House Granavale was in a comfortable position, for a two-member house. Their holding, Granavale County, was an insignificant county outside of the imperial core. It was not a breadbasket, a trade hub, or a crucial border. Its existence may as well have been a formality. He had a few options here: play the game of status and wealth to elevate the Granavale name through diplomacy, marriage, or other avenues of prestige, or abandon the title entirely and let it be absorbed by some other noble family.
He could go to the untamed lands and become a monster hunter, which was a lucrative but dangerous job. But he had no skill with a sword, bow, or Magic Gem, nor any understanding of what that job would entail — because the Granavale lands were so safe.
The House Granavale had lasted hundreds of years, but they had nothing on the pedigree of the Imperial Family, House Omnio, and were far poorer than the upstart Veneto, a merchant clan with several de facto trade monopolies and rumored underworld ties.
House Omnio descended from Alexander Omnio I, more commonly known as Alexander the Conqueror. He’d established the Omnio Empire, which was so successful that even now the country, continent, and known world were all called ‘Omnio’.
Magic was real. In his old life it hadn’t been. There was a University of Imperial Mages, which was insular, mysterious, and heavily regulated. He didn’t know a lot about magic in this world. It could have been a party trick, a weapon of war, a closely guarded secret, or something utterly useless.
It was annoying that he didn’t know. That was something he had to change.
One thing was for certain.
He was not in a video game — at least not obviously.
Magic spells didn’t have clear “mana costs”.
He couldn’t meditate to view a “stat sheet” on the back of his eyelids. He couldn’t clench his brain to open up an inventory screen. If he gazed up at the night sky, there was no “perk tree” awaiting him in the constellations.

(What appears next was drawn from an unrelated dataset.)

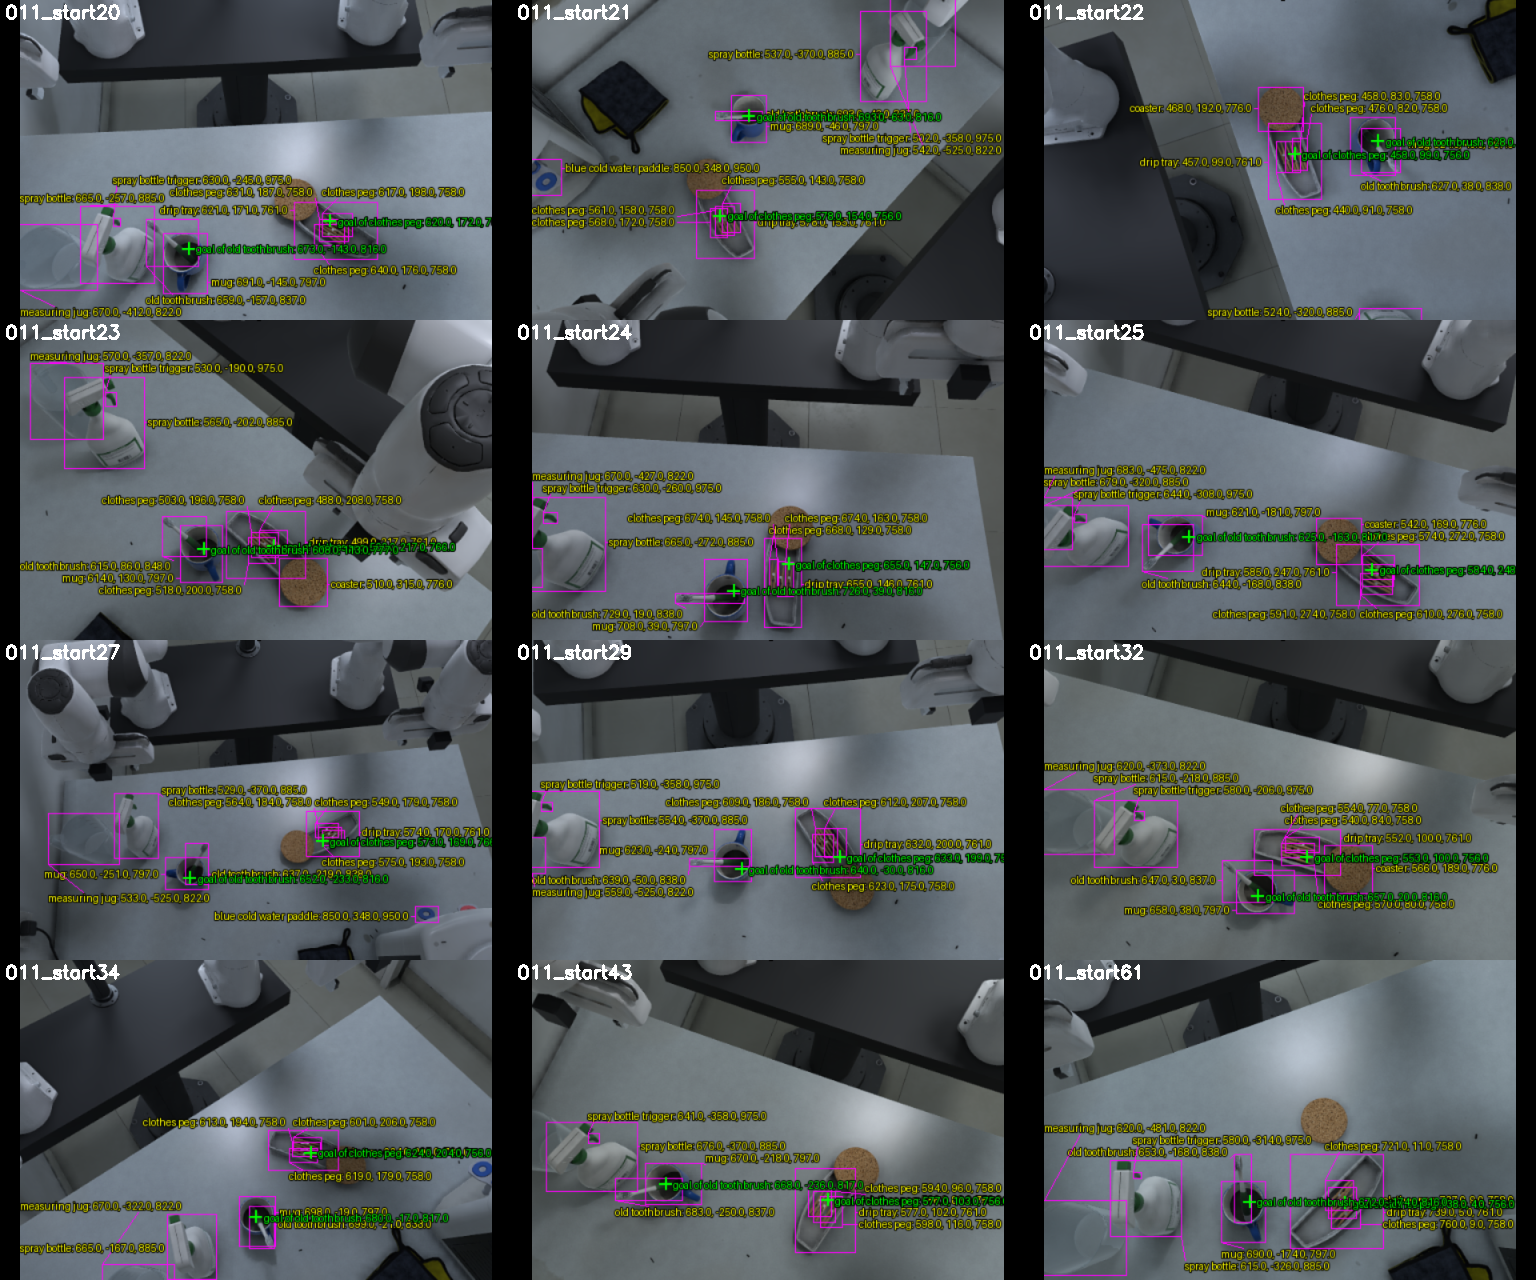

If a System governed the world, it was hidden — for now. This was both comforting and frustrating. In his old world, he had no reason to believe that there was anything but random chaos governing everything. But this world had magic, which fundamentally changed the game.
Even if he had to figure out how himself.
In his past life he had studied financial markets. In those systems, you could make a lot of money by teasing out hidden patterns and making bets on them. Tease out the patterns well enough, and make the right bets, and you would end up rich.
Suppose that physical strength, manual dexterity, innate intelligence, and wisdom, charisma, and luck were fundamental driving stats for every living creature in this universe — a common system in video games. It wouldn’t make sense for a living, breathing world to function on a point-allocation system upon a discrete “level up”. But it did make sense for one’s skills and stats to increase naturally when used. Though perhaps he was just assuming this was how it should work given his knowledge of his old world.
There was an extremely simple way to test if the world functioned on a game-like system where doing strength activities built strength, and intelligence-like activities built intelligence. Do a hundred push-ups a day to build strength, and if the world functioned on exponentially scaling game logic, over the course of a year he would become superheroically strong.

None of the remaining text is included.